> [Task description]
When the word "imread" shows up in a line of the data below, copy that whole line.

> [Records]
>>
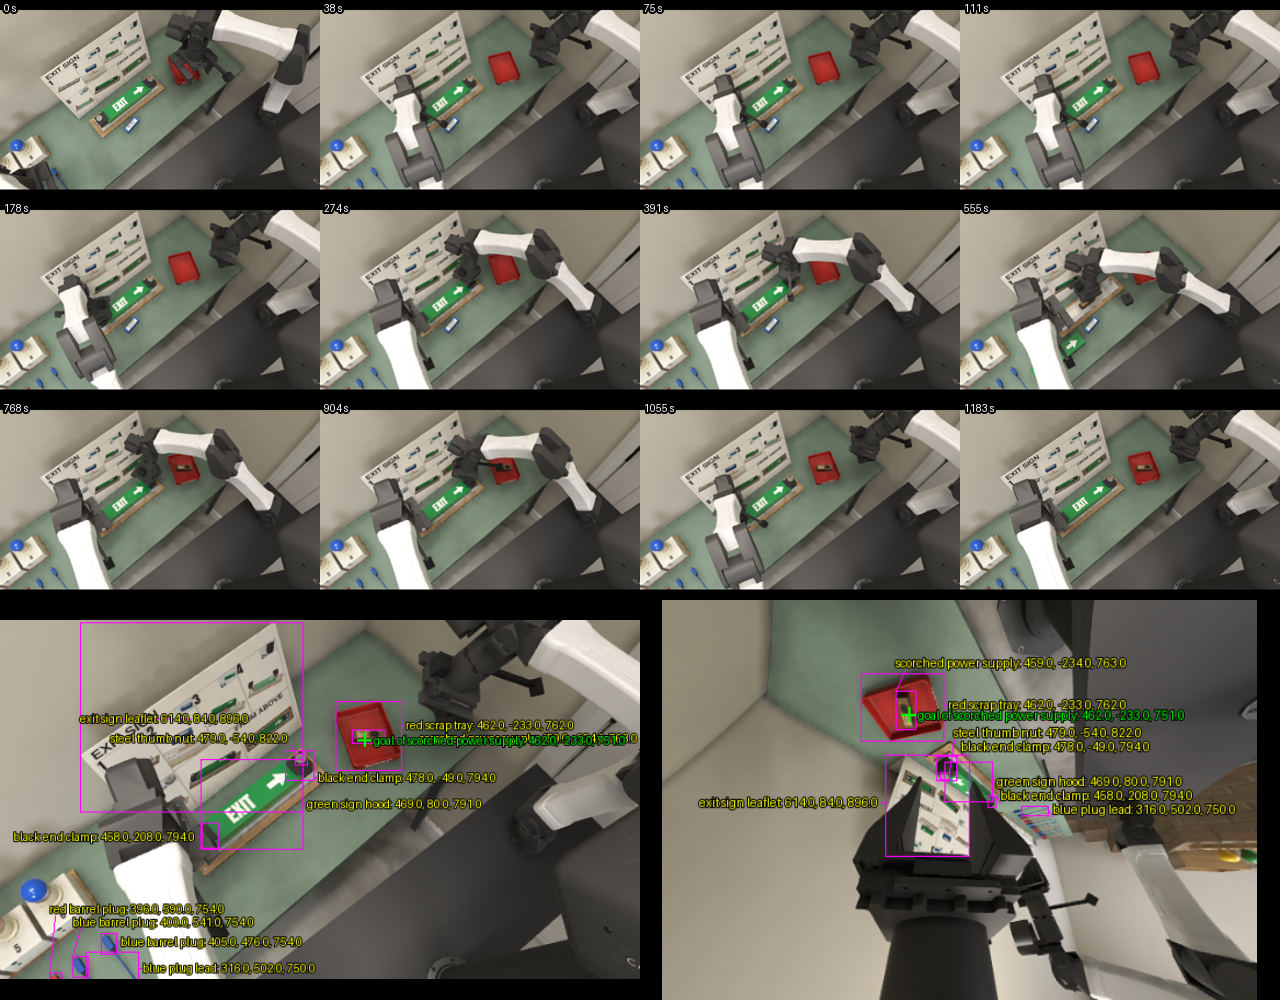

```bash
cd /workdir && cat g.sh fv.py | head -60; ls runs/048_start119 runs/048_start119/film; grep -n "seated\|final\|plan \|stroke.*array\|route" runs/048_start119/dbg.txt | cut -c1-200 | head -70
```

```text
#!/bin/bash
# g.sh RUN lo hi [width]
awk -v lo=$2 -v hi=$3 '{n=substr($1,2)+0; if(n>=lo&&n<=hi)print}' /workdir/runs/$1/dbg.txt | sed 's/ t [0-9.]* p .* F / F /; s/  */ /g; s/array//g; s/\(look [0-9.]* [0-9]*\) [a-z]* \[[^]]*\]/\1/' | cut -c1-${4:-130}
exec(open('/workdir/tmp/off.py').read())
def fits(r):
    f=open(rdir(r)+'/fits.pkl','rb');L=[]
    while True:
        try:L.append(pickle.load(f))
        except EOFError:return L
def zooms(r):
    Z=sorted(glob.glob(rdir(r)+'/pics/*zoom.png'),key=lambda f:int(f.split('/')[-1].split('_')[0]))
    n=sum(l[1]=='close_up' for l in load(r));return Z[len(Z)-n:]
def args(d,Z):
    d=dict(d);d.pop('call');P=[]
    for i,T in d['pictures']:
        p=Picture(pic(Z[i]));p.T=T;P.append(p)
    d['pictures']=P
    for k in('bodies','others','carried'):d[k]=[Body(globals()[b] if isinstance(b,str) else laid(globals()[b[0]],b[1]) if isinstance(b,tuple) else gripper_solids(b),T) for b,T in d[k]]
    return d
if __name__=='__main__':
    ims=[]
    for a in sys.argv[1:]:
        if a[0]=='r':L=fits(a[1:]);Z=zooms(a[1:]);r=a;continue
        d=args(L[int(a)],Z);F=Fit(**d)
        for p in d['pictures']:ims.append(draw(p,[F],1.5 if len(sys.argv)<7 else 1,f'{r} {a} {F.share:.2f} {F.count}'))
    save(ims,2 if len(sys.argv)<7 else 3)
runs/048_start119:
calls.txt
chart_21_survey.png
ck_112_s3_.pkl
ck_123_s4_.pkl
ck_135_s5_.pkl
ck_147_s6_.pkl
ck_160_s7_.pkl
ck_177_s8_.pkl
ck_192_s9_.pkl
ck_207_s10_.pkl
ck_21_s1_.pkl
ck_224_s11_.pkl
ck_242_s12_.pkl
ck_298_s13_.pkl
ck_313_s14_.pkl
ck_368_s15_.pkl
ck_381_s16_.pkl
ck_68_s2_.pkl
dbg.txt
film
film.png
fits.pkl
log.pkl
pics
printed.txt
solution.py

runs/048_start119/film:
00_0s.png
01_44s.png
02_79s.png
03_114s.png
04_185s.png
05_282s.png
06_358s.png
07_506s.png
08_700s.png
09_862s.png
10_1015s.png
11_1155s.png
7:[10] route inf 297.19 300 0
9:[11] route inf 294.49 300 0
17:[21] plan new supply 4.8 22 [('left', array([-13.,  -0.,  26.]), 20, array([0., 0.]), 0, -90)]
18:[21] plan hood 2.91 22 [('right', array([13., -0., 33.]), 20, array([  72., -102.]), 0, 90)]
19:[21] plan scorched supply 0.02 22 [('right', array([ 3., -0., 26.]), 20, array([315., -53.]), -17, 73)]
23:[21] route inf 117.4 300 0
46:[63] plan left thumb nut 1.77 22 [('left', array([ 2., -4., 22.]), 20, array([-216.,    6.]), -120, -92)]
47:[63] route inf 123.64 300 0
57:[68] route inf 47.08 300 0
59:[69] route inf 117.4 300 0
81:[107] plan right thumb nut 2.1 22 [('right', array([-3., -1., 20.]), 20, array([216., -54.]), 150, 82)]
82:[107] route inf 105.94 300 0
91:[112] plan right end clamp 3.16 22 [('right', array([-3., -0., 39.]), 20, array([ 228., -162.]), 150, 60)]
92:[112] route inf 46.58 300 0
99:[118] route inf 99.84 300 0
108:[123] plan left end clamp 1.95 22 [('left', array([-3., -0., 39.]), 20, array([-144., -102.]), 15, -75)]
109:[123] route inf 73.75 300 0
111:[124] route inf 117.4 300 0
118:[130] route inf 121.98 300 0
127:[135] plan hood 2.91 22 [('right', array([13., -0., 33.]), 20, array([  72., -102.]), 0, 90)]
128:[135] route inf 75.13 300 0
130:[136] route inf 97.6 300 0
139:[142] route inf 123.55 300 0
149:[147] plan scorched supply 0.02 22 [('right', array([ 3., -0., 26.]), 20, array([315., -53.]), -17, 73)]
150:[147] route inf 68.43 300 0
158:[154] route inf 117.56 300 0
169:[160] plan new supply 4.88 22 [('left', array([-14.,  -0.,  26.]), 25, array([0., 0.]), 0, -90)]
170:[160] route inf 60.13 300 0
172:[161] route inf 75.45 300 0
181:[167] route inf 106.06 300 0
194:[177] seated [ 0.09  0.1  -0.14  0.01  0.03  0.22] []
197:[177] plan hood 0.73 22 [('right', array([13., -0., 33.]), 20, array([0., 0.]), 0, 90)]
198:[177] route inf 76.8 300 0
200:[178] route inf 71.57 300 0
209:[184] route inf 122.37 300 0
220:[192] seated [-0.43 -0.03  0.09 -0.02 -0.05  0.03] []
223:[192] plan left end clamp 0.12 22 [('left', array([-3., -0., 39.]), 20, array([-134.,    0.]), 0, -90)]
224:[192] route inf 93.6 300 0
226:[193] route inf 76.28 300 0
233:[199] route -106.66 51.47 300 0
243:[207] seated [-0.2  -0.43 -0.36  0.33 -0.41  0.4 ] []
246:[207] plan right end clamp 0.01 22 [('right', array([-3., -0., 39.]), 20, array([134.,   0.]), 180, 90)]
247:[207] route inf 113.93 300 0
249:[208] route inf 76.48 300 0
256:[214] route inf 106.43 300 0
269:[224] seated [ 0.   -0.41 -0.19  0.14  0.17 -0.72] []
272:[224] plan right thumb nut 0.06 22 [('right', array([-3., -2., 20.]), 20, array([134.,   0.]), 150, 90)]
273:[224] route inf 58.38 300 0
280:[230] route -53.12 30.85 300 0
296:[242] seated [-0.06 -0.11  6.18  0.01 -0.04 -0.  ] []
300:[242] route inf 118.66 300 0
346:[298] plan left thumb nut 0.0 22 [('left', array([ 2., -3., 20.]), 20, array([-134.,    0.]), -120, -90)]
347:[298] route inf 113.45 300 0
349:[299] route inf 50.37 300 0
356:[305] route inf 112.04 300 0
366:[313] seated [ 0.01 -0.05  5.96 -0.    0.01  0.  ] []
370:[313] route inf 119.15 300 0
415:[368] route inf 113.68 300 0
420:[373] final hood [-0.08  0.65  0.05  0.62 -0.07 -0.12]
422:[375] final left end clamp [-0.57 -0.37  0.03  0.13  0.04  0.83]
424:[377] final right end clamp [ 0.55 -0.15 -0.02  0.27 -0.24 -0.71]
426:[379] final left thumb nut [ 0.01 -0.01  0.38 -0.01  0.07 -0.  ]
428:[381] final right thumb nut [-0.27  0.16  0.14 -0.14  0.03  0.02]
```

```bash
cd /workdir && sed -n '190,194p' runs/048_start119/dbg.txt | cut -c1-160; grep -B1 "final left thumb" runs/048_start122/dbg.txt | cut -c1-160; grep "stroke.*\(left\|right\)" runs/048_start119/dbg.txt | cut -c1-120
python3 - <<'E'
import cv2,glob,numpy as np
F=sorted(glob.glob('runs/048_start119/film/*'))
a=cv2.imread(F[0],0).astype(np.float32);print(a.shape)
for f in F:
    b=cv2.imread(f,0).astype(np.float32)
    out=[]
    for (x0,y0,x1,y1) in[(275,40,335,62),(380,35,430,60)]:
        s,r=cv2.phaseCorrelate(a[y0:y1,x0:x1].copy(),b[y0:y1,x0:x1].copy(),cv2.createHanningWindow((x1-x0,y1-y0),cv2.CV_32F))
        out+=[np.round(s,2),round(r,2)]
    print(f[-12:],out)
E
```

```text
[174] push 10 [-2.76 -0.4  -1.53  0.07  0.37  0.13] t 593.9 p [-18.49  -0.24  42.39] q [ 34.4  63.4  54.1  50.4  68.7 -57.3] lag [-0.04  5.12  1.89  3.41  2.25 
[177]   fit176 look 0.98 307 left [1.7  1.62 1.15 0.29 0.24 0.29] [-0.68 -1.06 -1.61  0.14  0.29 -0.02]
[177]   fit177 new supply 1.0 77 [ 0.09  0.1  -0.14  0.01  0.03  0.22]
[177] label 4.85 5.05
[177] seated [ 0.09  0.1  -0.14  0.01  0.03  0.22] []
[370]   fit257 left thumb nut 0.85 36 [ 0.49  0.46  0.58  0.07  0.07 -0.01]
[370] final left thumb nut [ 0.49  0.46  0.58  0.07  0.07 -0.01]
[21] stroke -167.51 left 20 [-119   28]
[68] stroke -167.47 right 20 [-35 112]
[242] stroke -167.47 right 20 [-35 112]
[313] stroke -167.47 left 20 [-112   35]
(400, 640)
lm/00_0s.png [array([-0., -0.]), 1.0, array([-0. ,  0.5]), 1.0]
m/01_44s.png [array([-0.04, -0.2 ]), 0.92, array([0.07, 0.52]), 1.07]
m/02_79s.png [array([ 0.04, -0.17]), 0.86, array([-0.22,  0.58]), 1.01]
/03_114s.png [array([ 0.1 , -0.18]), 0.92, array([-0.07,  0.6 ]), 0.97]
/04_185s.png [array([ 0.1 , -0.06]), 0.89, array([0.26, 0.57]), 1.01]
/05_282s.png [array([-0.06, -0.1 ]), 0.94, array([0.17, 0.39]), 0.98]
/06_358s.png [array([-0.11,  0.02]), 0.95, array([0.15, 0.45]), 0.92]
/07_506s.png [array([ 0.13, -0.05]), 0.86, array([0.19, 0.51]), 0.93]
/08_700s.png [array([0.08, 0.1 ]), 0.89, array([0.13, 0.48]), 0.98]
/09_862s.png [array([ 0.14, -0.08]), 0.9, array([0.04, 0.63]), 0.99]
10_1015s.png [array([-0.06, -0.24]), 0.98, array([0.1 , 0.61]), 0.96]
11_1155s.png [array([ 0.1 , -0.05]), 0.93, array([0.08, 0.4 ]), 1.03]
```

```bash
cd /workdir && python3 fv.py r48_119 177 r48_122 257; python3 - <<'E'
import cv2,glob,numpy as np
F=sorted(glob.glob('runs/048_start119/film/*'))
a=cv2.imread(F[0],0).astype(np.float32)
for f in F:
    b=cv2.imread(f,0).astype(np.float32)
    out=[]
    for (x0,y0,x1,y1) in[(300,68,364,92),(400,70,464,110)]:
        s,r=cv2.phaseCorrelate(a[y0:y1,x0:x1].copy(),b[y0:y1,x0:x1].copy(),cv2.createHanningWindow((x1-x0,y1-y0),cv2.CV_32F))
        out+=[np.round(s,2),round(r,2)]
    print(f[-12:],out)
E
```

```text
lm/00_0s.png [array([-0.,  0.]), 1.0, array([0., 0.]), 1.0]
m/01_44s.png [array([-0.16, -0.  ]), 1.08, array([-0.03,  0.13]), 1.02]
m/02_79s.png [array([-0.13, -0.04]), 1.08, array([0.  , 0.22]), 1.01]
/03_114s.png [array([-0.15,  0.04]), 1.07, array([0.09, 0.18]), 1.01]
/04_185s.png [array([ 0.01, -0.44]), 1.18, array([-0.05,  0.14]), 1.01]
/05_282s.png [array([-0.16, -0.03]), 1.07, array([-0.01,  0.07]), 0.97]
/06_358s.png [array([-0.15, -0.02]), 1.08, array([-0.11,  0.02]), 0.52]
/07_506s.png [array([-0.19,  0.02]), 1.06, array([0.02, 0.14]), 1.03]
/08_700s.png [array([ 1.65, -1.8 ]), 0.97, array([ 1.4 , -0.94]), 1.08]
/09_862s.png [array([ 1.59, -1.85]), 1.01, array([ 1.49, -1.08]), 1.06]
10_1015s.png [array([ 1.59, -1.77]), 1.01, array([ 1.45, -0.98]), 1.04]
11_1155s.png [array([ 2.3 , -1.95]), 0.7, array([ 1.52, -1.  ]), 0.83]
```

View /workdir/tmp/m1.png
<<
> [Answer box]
a=cv2.imread(F[0],0).astype(np.float32);print(a.shape)
    b=cv2.imread(f,0).astype(np.float32)
a=cv2.imread(F[0],0).astype(np.float32)
    b=cv2.imread(f,0).astype(np.float32)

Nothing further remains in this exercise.